颜晓棠伸胳膊指给伯兮看,见她说的有板有眼,伯兮信了三分,走出树影几步侧头看过去。

他侧头时下颌与颈子偏转出一笔不尽的美好,显得下巴尤其柔和,颜晓棠几乎是用饿狠狠的目光匆匆看了一眼,就装模作样转开了。

“我要是想取这复南城,不会放过眼前的机会。”颜晓棠满脑子都是伯兮的下巴,硬逼着自己一心二用,无比艰难地胡编乱扯。
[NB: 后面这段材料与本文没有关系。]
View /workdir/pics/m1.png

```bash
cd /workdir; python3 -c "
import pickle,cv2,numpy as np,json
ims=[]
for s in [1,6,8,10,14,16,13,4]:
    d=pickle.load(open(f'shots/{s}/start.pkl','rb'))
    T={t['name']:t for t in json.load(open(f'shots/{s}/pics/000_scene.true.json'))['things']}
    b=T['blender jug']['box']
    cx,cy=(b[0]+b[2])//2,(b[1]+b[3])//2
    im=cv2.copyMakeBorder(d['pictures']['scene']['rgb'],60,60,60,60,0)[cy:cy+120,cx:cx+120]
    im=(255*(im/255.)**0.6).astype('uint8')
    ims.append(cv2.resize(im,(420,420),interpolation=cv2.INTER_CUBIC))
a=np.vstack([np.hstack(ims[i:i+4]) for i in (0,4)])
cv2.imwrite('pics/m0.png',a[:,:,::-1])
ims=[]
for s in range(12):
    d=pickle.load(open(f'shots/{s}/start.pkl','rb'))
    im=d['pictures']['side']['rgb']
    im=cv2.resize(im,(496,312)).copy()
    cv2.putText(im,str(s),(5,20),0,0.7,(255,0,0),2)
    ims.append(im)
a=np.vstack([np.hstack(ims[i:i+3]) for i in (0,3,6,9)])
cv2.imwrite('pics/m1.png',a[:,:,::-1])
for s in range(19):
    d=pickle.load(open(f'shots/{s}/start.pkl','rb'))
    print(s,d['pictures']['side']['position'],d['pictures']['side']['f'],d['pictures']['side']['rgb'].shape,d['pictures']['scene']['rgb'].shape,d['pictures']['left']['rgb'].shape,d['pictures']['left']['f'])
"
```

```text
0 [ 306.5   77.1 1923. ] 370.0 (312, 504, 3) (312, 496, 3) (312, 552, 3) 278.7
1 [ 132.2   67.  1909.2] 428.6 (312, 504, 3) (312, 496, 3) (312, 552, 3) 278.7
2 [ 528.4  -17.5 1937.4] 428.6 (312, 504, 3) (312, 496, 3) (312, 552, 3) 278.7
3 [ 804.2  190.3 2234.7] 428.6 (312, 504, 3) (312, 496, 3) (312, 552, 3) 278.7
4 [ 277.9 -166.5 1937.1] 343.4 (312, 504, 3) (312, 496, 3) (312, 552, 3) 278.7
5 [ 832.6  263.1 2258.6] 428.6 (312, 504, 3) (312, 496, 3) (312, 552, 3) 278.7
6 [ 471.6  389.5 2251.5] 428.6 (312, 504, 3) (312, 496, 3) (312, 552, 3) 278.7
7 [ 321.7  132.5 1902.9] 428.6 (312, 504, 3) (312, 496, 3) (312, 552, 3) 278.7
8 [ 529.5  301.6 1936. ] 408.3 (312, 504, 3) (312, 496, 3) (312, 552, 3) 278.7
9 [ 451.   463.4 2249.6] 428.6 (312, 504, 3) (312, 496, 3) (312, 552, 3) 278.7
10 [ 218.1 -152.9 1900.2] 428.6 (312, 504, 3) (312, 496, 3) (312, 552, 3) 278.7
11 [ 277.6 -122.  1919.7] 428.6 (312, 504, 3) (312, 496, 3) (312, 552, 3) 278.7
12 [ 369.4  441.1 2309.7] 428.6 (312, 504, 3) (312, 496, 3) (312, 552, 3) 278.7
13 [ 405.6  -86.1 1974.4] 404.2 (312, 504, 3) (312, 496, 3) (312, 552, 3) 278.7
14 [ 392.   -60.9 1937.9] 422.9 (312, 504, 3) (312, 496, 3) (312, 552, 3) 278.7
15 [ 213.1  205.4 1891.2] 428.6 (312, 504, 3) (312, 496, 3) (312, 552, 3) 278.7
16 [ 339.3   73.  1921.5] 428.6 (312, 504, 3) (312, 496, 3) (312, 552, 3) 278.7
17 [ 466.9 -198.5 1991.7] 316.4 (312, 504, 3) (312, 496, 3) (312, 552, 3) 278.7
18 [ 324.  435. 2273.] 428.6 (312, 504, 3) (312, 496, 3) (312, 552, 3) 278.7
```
水军营寨自然是有的,伯兮看罢,退回两步问道:“机会?”以他看来这个复南城可没有固若金汤的样子,不过凡人不能飞天遁地,高山、城墙、江水都是屏障,跟四师弟说的符合。伯兮九岁前在南赭凡间长大,不能说对凡间一无所知,比起月出和徙御,更容易分辨真假。

颜晓棠绞尽脑汁编造下去:“在上游安排下装火油的船,乘着灯船游江的时候混进城,靠近水军营寨点火冲寨,水军必遭重创,等城里火势起来,到处大乱的时候城外伏兵攻城,此城唾手可得。”

听起来这计划叼毒且完善,伯兮不由得当真了,但其实是他不了解情况,否则颜晓棠说的根本千疮百孔——虞国中曲国对峙数年,甘显那边抽调不出可以攻打复南的军队是其一,其二甘仪民望很高,甘显要真的敢明着打甘仪,会把百姓完全逼到他自己的对立面去,更加难以在国内立足。

所以甘显绝对不会出兵攻打复南,甘仪知道这一点,才不惧夜里开放季良江,情势果真危急到颜晓棠说的地步,一道令下,停了船灯会便是。

看伯兮信了,颜晓棠松了口气:“我们在中曲国的时候,至少得让甘仪安安稳稳占住他那一半王位,甘仪知道他的敌人是栖迟宫,他会不遗余力对付栖迟宫,这样的话栖迟宫的注意力就会一直放在甘仪身上,内门的通缉能敷衍就敷衍,对我们有利。”

最后这句不是编造了,那天跟甘仪谈话时颜晓棠就有了这样的考虑,此时不过是讲出来而已。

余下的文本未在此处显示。